薛曜丞拧眉,冷声说到:“你们两个之前是情人关系,是不是?”
“是啊,”杨寂染无所谓的耸了耸肩,“可那又怎么样,我情人多的是,陈励东,实在算不上什么。”
顿了一下,她忽然紧紧的盯着薛曜丞,说到:“我看你长得也蛮俊俏的,要不你也考虑下,和我在一起试试?”
薛曜丞气得脸色通红:“你!”
杨寂染无趣的撇了撇嘴:“开个玩笑而已。”
宋仕章又拍桌子:“严肃!好好回答,陈励东和你在一起的时候是不是就已经发现了你的身份,但是因为你们两个的关系,他选择了包庇?他是不是还替你洗钱走私?是不是利用了系统内部的消息帮过你的忙?”
这明显就是一个坑,挖好了等着杨寂染跳下去。
杨寂染心里恨陈励东对自己无情无义,但是在这种关键时刻,还是一心想要保住他。
“不是,他在发现我的身份之后立刻就和我分手了,”说到这儿她自嘲的笑了一声,“他都不爱我,怎么可能包庇我?”
眉宇间,竟然有着淡淡的哀伤。
“那他的银行卡和身份证为什么会在你那里,别说你一点也不知情。”这些东西都是从杨寂染身上搜来的,这女人竟然随身携带陈励东身份证,两个人的关系恐怕不止前男女朋友关系这么简单。

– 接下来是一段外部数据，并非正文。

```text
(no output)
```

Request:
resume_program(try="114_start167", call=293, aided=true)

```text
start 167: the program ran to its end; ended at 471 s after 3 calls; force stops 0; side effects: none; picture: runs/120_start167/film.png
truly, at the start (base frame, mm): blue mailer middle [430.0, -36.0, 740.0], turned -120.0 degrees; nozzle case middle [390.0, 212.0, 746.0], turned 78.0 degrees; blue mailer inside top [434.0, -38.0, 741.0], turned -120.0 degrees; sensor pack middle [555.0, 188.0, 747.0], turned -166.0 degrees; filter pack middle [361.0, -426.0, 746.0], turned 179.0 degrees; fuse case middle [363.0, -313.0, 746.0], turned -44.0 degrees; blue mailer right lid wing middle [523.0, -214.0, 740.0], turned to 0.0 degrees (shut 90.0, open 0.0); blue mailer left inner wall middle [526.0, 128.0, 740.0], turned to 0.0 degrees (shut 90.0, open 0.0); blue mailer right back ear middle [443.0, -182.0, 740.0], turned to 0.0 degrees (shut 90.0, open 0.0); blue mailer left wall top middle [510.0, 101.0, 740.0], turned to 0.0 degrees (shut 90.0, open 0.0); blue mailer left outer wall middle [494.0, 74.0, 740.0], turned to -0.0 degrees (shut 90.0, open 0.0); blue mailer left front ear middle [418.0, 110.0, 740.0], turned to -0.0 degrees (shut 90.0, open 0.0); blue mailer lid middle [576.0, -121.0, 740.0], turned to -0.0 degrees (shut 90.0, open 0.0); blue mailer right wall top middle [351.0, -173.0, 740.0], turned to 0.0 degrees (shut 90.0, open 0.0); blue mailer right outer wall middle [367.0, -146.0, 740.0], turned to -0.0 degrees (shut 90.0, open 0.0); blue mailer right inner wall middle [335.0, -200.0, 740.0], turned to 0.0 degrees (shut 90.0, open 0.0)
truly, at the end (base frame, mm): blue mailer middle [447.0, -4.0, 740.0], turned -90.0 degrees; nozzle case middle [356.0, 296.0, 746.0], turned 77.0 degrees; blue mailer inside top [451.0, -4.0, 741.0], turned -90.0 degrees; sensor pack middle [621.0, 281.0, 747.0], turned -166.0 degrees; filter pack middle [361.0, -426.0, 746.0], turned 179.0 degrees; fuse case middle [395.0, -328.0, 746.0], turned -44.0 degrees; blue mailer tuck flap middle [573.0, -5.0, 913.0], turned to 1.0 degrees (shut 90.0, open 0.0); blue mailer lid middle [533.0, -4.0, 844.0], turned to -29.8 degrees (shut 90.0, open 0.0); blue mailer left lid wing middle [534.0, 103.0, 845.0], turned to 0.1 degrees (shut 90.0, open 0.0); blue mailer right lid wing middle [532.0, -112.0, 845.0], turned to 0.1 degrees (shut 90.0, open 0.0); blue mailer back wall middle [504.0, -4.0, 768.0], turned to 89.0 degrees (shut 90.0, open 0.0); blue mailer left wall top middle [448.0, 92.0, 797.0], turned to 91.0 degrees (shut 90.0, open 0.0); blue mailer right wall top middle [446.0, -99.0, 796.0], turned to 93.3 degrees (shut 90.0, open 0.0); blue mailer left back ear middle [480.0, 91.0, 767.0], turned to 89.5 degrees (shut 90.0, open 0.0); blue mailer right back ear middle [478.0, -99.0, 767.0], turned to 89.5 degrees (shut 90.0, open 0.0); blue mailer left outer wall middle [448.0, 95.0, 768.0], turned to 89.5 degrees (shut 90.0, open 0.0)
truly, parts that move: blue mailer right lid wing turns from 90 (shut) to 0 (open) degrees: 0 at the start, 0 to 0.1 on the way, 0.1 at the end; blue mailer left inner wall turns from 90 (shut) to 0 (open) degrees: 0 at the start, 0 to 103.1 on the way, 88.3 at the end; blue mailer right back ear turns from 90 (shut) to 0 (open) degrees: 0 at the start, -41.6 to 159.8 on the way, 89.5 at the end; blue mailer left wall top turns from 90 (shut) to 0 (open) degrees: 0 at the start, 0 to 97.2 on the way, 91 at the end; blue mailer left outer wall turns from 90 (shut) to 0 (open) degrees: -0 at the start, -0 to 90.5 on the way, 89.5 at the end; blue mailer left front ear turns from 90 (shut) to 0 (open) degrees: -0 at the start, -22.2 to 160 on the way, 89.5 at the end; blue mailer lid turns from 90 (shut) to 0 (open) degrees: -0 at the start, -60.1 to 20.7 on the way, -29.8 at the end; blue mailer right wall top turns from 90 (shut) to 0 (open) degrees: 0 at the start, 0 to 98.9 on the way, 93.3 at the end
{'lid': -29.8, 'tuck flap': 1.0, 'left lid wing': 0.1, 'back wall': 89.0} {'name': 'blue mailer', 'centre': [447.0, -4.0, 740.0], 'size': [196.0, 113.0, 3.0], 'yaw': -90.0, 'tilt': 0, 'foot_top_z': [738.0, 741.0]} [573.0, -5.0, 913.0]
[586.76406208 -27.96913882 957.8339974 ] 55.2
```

“这个……”杨寂染沉默了一下,过了许久才回答,“我捡的,不行吗?”
“捡的?”薛曜丞忍不住要连连冷笑了,“这未免也太巧合了一点吧?”
“有人掉了当然就会有人捡到了,这有什么好奇怪的,长官,说不定哪天你前女友也会捡到你丢了的东西的。”杨寂染满不在乎的说到。
“你!”薛曜丞再一次被堵的说不出话来,这小女子当真口齿伶俐,狡辩的功夫一流。
“杨寂染,转移话题是没有用的,你还是把你洗钱的全部经过都交代出来比较好一点。”宋仕章没什么表情的盘问着,“实话告诉你,我们已经掌握了你所有的犯罪证据,你认不认罪已经没有太大关系,我们只是想给你一个赎罪的机会。”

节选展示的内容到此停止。